Velvet Buzzsaw


2019 arsty thriller

Rating: 9/20

Plot: Works of art start killing people.

You're very aware that there's a script here. This thing is written hard, and that makes nearly everything--the characterization, the suspense, the satire of the art world--feel completely flat. The cool animated credits are the highlight of this one as it's downhill from there, a crazy-but-not-crazy-enough frustratingly incoherent downhill ride. If you've got a movie that has more visual reminders that Starbucks exists than combined laughs and scares, then you've got a horror-comedy (which is what I think this is supposed to be) that has some problems.

The last time Jake Gyllenhaal worked with Dan Gilroy worked out fine although this is the kind of movie that can make you wonder if something like Nightcrawler is really as good as you remember it. Here, Gyllenhaal is trying very hard in what is a borderline offensive performance. Every blink is mannered, and it seems like he's trying to win an Academy Award with his fingers. Worse might be Rene Russo. She's terrible. So is the music. John Malkovich is apparently only doing Netflix projects now. He's better here than he is in Bird Box and seems like he might care a tad bit more. And he gets to show off his basketball game, his second best scene. I won't share the other because it would be a spoiler, but I liked it a lot. So I guess I did like something other than the animated opening credits.
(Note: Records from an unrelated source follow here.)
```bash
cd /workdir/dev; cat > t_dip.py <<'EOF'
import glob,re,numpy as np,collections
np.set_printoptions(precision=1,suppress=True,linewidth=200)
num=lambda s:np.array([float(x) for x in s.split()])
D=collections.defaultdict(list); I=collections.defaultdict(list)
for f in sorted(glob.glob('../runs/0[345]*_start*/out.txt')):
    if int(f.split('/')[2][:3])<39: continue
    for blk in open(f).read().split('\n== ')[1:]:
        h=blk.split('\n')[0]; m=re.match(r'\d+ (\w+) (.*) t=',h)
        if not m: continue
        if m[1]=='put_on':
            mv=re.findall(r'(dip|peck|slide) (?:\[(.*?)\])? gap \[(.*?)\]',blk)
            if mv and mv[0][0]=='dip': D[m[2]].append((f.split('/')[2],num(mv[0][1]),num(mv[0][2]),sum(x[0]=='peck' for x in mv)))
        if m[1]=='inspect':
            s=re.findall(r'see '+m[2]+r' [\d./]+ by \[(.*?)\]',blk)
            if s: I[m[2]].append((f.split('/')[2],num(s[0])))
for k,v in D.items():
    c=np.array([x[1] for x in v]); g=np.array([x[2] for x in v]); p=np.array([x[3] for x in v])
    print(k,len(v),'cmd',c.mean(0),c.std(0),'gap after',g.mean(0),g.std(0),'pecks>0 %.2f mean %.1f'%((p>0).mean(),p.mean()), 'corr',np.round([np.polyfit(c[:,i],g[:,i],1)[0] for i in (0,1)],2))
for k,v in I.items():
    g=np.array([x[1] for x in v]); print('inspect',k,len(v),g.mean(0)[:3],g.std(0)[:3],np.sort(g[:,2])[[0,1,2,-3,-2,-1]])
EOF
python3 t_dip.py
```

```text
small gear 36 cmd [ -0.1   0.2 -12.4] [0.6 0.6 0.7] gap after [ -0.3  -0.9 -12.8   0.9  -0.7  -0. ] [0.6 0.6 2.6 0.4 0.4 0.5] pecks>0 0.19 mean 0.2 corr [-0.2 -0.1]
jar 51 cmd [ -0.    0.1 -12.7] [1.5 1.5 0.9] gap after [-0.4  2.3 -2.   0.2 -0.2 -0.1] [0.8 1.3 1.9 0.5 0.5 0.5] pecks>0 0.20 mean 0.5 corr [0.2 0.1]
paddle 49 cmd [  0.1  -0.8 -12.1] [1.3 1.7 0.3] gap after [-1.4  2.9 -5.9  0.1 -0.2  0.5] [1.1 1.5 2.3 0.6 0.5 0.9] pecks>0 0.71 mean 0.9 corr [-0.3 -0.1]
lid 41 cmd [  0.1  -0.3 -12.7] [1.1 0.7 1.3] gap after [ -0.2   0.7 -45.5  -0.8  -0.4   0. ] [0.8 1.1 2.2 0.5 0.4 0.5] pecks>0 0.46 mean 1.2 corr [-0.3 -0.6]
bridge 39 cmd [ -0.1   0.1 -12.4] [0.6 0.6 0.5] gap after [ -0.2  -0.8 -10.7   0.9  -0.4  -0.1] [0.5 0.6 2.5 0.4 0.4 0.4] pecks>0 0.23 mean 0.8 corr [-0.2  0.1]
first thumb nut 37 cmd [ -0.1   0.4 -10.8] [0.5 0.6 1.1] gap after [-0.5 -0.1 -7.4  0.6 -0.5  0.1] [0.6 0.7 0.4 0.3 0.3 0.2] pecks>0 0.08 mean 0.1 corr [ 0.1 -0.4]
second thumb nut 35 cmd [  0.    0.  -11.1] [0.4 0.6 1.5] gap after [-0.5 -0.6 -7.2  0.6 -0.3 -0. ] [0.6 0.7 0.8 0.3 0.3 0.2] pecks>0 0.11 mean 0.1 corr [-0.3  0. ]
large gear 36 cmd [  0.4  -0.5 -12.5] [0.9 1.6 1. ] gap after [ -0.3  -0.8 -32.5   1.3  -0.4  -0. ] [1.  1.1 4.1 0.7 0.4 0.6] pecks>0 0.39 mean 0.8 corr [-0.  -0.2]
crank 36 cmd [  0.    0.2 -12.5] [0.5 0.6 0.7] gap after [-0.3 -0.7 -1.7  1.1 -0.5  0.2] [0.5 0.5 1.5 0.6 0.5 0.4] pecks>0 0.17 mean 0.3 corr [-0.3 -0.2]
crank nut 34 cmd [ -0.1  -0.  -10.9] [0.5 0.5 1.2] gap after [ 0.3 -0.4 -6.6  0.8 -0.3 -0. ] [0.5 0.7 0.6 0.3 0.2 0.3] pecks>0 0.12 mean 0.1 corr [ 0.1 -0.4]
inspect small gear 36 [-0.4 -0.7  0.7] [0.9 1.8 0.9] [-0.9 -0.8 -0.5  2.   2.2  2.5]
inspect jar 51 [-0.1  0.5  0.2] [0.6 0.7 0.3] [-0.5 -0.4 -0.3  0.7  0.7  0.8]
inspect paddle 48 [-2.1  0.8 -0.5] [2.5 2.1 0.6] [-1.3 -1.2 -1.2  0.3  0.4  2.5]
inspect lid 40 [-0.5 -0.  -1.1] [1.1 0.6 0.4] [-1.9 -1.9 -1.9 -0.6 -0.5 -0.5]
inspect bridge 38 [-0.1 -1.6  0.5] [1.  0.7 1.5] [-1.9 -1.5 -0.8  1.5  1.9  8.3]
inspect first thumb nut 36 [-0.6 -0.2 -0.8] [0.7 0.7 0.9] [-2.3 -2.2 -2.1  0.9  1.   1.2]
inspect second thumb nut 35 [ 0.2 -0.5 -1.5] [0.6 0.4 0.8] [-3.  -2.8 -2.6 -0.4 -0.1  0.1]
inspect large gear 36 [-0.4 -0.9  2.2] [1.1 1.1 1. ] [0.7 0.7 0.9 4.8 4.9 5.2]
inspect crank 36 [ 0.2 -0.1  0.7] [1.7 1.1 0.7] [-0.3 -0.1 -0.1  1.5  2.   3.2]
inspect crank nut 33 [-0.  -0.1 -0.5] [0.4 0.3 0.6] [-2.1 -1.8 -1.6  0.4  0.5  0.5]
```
This skewering of the art world is about as obvious and juvenile as it could be. Greed and exploitation gets punished, pompous critics and art-world dilettantes are lambasted, and somebody mistakes a few bags of trash for a work of modern art. It's the sort of thing that's been done better before and will be done better again.

The suspenseful parts weren't quite cheesy or campy enough, and they definitely weren't thrilling or horrifying enough. Things happened, and then I kind of just waited for more things to happen. I didn't care about a single character, and that probably didn't help matters.

Netflix is starting to tick me off again. After Private Lives, Happy as Lazarro, and Roma, I was pretty excited about the possibilities, but they're off to a bad start in 2019.